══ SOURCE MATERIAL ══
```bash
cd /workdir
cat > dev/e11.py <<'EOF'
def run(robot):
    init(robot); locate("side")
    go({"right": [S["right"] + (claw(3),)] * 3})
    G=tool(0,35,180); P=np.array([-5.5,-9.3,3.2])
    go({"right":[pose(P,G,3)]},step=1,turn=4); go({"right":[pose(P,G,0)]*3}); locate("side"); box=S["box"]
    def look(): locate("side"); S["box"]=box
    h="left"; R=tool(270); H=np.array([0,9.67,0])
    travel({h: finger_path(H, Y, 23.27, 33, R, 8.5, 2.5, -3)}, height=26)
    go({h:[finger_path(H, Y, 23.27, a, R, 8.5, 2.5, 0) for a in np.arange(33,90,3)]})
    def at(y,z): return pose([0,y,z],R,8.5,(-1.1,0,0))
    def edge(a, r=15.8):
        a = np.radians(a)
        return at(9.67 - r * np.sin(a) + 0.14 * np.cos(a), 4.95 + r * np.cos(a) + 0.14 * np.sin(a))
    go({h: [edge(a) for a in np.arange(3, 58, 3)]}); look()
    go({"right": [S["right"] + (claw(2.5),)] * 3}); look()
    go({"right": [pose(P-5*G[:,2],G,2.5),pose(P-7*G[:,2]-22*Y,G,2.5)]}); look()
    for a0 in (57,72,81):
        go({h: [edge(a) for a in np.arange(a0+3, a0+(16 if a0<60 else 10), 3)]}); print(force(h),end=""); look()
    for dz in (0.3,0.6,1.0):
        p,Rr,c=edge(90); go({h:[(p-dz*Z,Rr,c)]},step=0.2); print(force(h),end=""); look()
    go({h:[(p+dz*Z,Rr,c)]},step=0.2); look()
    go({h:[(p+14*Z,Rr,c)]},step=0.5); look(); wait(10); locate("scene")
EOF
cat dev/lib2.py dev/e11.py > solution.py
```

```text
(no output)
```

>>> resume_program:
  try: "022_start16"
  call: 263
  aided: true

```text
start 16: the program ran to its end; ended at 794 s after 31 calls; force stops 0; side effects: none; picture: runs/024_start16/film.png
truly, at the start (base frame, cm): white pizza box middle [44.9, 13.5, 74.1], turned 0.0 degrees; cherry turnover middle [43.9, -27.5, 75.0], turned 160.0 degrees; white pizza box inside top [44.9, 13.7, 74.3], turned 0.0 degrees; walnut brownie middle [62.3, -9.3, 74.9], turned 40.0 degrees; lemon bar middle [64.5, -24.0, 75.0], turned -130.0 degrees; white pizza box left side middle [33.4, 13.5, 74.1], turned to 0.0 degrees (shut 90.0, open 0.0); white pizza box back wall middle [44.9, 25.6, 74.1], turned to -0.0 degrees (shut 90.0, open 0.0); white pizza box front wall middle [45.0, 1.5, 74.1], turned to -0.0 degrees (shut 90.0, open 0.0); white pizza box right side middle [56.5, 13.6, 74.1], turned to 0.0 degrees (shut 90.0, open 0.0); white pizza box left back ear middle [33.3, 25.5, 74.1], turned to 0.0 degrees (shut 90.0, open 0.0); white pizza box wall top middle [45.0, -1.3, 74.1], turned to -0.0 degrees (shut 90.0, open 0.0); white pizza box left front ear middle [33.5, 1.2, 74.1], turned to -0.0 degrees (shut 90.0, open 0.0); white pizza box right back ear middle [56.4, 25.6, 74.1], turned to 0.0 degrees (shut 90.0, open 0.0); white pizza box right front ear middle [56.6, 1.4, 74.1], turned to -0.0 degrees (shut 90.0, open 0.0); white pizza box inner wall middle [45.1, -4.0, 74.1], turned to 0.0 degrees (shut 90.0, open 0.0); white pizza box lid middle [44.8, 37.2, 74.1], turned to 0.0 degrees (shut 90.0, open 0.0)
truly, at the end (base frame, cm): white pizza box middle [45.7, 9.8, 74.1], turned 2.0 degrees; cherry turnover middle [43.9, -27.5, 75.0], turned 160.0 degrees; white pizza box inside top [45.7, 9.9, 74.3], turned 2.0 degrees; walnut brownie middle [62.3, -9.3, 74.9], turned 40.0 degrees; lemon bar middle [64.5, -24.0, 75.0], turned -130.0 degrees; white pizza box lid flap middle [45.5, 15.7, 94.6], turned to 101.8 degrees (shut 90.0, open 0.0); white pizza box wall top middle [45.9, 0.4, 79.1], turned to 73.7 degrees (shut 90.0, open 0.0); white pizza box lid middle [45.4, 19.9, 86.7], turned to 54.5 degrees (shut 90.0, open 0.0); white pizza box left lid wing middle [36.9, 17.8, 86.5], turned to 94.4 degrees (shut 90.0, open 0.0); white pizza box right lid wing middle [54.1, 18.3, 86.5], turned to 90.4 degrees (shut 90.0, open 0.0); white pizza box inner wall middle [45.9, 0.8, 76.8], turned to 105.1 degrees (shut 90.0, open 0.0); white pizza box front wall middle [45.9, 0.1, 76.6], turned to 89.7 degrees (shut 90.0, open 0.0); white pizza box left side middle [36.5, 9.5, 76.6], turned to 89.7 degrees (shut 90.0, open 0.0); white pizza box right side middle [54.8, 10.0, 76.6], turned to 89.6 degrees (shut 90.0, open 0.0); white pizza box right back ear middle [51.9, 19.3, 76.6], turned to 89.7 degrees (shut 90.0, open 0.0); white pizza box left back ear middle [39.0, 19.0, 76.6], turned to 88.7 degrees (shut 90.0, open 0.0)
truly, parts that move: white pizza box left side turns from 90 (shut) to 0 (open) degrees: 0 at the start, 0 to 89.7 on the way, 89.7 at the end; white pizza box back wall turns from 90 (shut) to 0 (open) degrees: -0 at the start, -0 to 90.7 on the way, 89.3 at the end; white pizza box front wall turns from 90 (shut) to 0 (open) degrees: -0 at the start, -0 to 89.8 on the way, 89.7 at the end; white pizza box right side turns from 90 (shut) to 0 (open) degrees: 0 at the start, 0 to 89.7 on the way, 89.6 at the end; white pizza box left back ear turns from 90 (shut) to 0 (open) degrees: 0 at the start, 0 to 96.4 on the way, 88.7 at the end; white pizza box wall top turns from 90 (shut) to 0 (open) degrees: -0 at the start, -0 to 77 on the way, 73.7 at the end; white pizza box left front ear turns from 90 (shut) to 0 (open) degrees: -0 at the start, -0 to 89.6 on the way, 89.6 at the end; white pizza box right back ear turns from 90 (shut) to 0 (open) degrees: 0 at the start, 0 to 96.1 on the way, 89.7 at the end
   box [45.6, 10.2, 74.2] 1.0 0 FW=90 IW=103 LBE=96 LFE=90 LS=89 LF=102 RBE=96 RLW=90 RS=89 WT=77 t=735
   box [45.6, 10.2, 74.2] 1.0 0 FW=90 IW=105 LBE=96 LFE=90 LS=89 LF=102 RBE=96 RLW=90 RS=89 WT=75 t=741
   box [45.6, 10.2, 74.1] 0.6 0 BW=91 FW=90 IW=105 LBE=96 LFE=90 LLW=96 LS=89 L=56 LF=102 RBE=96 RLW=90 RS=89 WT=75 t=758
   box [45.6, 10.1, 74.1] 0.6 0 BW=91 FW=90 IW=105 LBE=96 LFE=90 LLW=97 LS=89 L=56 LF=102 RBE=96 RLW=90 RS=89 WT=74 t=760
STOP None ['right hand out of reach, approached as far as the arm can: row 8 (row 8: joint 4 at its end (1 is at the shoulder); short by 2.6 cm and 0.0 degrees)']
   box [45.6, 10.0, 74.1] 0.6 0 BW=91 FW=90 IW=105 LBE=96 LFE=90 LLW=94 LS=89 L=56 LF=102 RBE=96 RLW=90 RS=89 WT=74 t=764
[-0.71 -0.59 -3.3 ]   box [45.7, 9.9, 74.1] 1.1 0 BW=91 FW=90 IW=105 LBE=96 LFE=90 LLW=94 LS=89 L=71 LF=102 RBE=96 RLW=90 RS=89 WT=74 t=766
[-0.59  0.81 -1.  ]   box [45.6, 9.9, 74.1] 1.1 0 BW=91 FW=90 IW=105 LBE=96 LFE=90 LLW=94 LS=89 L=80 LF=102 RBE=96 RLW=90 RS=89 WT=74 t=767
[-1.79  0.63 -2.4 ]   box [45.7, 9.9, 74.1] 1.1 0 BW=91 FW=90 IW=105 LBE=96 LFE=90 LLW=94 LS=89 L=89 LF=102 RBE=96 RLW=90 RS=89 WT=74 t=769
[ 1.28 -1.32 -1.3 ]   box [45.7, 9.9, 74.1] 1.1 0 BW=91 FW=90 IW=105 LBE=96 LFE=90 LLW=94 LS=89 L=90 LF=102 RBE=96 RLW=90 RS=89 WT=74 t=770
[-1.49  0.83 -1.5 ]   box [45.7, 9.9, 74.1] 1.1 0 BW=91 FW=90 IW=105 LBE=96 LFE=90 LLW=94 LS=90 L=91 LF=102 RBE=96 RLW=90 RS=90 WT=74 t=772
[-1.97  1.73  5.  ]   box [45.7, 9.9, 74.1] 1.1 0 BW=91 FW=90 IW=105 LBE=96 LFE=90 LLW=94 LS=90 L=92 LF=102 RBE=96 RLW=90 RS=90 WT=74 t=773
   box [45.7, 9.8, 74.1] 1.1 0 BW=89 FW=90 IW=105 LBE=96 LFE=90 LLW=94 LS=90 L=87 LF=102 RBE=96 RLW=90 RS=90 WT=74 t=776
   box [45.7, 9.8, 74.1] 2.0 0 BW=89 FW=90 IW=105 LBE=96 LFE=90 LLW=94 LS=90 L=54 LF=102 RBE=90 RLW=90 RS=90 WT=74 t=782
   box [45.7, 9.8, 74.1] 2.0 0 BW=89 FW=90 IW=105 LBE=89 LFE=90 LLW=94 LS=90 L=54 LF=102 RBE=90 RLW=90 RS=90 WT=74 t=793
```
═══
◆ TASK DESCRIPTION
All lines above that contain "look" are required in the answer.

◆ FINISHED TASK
    def look(): locate("side"); S["box"]=box
    go({h: [edge(a) for a in np.arange(3, 58, 3)]}); look()
    go({"right": [S["right"] + (claw(2.5),)] * 3}); look()
    go({"right": [pose(P-5*G[:,2],G,2.5),pose(P-7*G[:,2]-22*Y,G,2.5)]}); look()
        go({h: [edge(a) for a in np.arange(a0+3, a0+(16 if a0<60 else 10), 3)]}); print(force(h),end=""); look()
        p,Rr,c=edge(90); go({h:[(p-dz*Z,Rr,c)]},step=0.2); print(force(h),end=""); look()
    go({h:[(p+dz*Z,Rr,c)]},step=0.2); look()
    go({h:[(p+14*Z,Rr,c)]},step=0.5); look(); wait(10); locate("scene")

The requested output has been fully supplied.